November 8, 2020

1. The 2020 Election

The 2020 election resembled the 2016 election: again the Democratic candidate won the popular vote by 2.5 or 3%, again many states were decided by small margins. But while Trump won many of those small-margin states in 2016, in 2020 it was the Democrats’ turn.

Many votes were cast by mail, increasing the potential for fraud. A 2012 article in the New York Times said that fraud was “vastly more prevalent” with mail-in voting than in-person voting. “Voting by mail is now common enough and problematic enough that election experts say there have been multiple elections in which no one can say with confidence which candidate was the deserved winner.” In France and other countries, mail voting was banned because of the potential for fraud.

People are shocked at how far off the polls were. One of the few accurate pollsters was Robert Cahaly. But Cahaly’s polls left you with the impression that Trump was going to win; this turned out to be a false impression. Cahaly understood the importance of the “shy” Trump voter who didn’t want to talk to pollsters. But did Cahaly understand the power of ballot-harvesting? The most accurate forecast may have been the prediction market, which gave Biden a 65% chance.

2. Who Supports Trump?

Many pundits were horrified that almost half of American voters still support Trump. Who are these Trump supporters?

My grandfather and my father worked in the construction-equipment business. Their office/yard was in the South Bronx. I worked there part-time. One of my jobs was to call customers and ask them to pay bills. I remember one customer saying, “You know the construction game: you fight to get work, then you fight to get paid.”

This is the sort of person who supports Trump: a person who scrambles to make a living — scrambles to get work, then scrambles to complete the project, then scrambles to get paid. In the last issue, I mentioned the conservative pundit George Will, who couldn’t understand why people supported Trump, why they would want four more years of turmoil. George Will has had a steady paycheck for decades. Can he understand people who scramble to make a living?

The Democrats want to give illegal immigrants free legal advice, free health care, free education, etc. The Trump supporter asks, “Why are you so eager to give my tax dollars to illegal immigrants? I scramble to make a living, I contribute to society, I pay taxes, I obey the law, but you don’t want to help me, you prefer to help illegal immigrants. Don’t you realize that your generosity is an inducement for more people to become illegal immigrants?”

Twelve years ago, I wrote,

I recently met a roofer who knelt as he worked, and eventually injured his knees. I met a chain-saw operator who was missing several fingers. I met a plasterer who injured his shoulder lifting sheets of dry-wall over his head. A high percentage of working-people have work-related injuries, perhaps because they do the same job, and stress the same part of their body, day after day. Society may benefit from the division of labor, from specialization, but the individual who specializes often pays a price for it.

If you talk to this roofer, this chain-saw operator, this plasterer, you’ll probably find that they support Trump, and they don’t understand what George Will calls “turmoil.” How can George Will and David Brooks understand the man with seven fingers?

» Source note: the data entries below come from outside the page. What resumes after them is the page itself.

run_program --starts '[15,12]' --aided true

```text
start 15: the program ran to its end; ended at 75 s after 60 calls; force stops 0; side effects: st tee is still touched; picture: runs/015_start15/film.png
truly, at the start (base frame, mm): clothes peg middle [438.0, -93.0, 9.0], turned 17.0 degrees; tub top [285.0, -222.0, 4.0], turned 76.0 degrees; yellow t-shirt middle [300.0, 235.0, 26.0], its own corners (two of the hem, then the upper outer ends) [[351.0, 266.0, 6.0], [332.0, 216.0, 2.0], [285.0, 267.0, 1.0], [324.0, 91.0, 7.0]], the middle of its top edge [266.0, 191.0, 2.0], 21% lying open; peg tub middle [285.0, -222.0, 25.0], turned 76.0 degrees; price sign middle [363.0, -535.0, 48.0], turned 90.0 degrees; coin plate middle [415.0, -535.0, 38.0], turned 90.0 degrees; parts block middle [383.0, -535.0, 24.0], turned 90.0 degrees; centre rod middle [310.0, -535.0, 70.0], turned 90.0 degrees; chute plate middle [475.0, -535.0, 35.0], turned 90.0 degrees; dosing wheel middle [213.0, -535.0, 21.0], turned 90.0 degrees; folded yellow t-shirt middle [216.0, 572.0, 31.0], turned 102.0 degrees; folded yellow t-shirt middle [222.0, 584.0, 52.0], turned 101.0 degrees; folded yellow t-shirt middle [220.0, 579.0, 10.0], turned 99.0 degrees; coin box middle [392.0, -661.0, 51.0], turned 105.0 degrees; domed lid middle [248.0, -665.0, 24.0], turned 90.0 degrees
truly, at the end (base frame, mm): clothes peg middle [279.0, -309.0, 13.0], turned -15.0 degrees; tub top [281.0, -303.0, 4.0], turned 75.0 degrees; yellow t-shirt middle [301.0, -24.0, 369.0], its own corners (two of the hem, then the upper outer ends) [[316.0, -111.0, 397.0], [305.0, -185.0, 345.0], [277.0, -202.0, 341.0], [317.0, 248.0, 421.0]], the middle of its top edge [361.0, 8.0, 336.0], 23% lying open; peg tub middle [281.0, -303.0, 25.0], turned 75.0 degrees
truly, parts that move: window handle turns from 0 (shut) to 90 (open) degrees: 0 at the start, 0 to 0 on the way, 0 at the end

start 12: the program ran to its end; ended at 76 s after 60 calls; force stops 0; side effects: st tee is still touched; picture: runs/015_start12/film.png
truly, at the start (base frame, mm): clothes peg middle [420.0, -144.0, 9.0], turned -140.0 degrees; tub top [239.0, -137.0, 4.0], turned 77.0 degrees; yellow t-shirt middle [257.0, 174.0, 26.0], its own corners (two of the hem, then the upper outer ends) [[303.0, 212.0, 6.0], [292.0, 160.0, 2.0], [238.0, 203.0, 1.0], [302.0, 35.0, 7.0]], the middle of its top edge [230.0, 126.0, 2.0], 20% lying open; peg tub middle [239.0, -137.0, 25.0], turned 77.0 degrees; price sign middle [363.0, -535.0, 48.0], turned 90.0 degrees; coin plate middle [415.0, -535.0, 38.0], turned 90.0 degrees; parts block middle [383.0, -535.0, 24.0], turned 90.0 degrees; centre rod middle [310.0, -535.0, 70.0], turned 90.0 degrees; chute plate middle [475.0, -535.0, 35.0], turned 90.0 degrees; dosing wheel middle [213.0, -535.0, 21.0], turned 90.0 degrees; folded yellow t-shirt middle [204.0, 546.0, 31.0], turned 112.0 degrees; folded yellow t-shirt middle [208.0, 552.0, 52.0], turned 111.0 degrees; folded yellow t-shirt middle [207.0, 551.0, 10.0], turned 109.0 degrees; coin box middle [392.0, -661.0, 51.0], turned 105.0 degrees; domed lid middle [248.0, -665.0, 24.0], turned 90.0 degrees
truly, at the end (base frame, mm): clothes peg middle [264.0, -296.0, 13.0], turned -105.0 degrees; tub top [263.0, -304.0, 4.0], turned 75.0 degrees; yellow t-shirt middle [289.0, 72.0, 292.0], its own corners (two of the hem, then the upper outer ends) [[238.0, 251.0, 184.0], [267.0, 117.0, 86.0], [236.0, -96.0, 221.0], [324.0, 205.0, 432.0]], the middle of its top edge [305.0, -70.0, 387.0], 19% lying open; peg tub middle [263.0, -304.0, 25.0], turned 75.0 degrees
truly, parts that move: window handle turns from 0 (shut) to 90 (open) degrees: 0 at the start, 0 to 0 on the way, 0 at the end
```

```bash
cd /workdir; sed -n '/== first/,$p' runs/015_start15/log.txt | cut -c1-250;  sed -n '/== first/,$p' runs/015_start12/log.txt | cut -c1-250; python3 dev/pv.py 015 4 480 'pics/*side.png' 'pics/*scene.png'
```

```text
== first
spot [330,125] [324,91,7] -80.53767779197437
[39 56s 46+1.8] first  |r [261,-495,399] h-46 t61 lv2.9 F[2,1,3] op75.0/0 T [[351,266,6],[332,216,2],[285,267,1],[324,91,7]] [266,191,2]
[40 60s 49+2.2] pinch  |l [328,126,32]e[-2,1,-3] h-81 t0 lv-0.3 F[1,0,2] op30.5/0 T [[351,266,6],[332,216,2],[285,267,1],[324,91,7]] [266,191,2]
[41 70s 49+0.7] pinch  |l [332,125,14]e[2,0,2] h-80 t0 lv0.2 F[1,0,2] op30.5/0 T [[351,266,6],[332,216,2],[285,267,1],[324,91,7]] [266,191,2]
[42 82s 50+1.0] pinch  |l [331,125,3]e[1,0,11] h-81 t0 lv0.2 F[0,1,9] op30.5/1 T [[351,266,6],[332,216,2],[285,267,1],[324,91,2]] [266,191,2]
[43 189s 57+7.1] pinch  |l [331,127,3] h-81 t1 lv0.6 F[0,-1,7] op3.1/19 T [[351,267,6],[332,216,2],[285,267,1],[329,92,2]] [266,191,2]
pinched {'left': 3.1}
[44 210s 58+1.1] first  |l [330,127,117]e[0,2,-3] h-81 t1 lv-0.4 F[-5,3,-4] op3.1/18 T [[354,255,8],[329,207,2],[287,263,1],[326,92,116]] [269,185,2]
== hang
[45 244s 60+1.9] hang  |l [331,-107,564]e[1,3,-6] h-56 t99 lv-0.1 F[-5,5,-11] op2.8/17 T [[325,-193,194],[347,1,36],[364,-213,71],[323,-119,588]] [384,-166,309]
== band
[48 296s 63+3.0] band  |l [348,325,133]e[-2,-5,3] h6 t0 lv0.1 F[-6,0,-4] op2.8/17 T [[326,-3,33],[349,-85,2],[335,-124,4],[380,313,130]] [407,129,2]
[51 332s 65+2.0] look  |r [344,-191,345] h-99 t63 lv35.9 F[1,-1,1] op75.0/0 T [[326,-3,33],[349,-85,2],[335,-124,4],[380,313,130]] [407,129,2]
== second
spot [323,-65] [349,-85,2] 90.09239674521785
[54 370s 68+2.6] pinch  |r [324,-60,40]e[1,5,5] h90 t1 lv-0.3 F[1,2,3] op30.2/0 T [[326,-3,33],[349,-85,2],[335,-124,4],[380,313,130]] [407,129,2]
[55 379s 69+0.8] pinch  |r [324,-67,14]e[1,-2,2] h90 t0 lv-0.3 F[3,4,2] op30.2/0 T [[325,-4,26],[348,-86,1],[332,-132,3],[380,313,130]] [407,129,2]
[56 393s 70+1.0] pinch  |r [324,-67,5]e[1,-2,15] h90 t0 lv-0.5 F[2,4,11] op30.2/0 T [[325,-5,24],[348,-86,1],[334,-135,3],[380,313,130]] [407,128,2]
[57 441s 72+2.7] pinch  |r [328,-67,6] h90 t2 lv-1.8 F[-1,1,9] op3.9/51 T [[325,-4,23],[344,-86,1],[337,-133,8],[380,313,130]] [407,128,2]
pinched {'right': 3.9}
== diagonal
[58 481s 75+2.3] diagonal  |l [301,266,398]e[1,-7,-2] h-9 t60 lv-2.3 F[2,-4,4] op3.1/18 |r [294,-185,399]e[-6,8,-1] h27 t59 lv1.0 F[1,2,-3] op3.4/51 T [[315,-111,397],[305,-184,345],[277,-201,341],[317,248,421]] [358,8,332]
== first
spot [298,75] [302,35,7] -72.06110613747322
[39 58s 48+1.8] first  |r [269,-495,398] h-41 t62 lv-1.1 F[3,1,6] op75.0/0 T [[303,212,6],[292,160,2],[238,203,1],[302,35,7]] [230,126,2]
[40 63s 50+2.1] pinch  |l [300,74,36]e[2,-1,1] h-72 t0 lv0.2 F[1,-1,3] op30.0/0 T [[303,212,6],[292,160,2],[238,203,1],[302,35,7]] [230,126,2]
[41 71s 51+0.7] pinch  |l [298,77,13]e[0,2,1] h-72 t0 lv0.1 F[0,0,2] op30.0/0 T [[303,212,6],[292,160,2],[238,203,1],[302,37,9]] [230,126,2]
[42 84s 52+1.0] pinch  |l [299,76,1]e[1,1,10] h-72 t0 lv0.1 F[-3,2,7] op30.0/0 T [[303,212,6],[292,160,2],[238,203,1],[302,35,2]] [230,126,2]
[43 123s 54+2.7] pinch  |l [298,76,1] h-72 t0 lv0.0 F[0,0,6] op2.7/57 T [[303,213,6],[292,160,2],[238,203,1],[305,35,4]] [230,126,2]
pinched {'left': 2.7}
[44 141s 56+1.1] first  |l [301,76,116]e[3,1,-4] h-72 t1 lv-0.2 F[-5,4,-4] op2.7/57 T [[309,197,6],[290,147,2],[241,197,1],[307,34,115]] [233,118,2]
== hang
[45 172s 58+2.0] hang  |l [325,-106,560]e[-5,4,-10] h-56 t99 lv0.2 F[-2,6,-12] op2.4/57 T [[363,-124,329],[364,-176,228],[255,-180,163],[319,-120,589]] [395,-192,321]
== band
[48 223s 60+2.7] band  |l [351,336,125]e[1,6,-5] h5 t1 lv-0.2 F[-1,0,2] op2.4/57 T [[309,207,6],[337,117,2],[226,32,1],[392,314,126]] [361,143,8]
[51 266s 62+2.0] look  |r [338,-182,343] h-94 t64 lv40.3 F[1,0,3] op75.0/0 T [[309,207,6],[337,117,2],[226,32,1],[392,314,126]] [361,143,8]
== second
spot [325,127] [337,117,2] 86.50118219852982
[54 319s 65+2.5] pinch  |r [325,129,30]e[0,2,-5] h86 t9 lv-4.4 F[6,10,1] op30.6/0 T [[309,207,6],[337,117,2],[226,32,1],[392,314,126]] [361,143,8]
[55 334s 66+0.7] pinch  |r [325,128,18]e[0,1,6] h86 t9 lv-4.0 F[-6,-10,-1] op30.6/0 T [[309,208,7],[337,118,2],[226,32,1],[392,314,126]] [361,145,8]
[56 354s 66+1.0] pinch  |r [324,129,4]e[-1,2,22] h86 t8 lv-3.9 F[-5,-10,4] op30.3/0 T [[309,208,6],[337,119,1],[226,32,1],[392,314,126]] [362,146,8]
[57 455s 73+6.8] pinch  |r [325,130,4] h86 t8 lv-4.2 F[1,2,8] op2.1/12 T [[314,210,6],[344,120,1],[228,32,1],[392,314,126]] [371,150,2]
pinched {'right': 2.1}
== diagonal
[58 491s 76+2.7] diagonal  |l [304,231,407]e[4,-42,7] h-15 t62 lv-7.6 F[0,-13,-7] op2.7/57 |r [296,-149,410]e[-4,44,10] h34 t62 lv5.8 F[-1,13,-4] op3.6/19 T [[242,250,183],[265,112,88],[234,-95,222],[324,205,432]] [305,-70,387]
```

If the New York Times or PBS wants a conservative voice, they call someone like George Will or David Brooks — that is, they call a conservative who’s not really a conservative. So the mainstream media becomes entirely liberal, as academia is entirely liberal. The country becomes split, with liberals gravitating to the mainstream media, and conservatives gravitating to Fox.

Many of my acquaintances have been the victims of crime. Three days ago, a friend in Seattle went to a lake with her sons, and within a minute or two, she heard her car alarm. Someone was smashing the windows of her car, and taking her purse and cell-phone. She could see the person, and other people at the lake could see the person. One of her boys, about ten years old, ran toward the car, but the robber was gone; he was swift, skillful, experienced. He had probably carried out dozens of these robberies, and will carry out dozens more in the future.

It was a brazen crime, a crime in broad daylight, a crime in full view of several witnesses. My friend called the police, and they said they didn’t have enough manpower to investigate that kind of crime. Liberals had reduced their funding/manpower. My friend will be voting Republican for a long time to come.

Trump creates turmoil? Isn’t it criminals who create turmoil?

Kamala Harris donated money to a fund to bail looters out of prison, so they could get back out on the street. Trump supporters don’t understand this. Why do Democrats sympathize with criminals instead of with the victims of crime? Crime is rising in many American cities, anarchy is spreading, criminals are becoming more brazen. Trump wants to make things harder for criminals, Biden/Harris want to make things harder for police. And George Will doesn’t understand why people support Trump?

The liberal website Vox said, “most U.S. crimes, from murder to common theft, are unreported, and the great majority of crimes that are reported aren’t solved.” In an earlier issue, I discussed the Vox piece, and I estimated the number of felons in the U.S. at 30 million. The number of crime victims must be around 100 million.

When Obama was in the Senate, one of his priorities was to make it easier for felons to vote. Obama was contemplating a run for President, and he knew that felons are a key Democratic voting bloc. He knew that, if only law-abiding citizens voted, he would have little chance of winning. Republicans want to get criminals into a jail cell, Democrats want to get them into a voting booth.

* * * * *

In the last issue, I advocated compromise. Of course, both sides would say, “We tried that. It’s impossible to compromise with them.” My response: Keep trying, it’s the only way. Wake up every morning, and say to yourself, “Today I’m going to treat my opponents courteously, today I’m going to try to compromise.” As Martin Luther said, virtue is always beginning (semper incipere).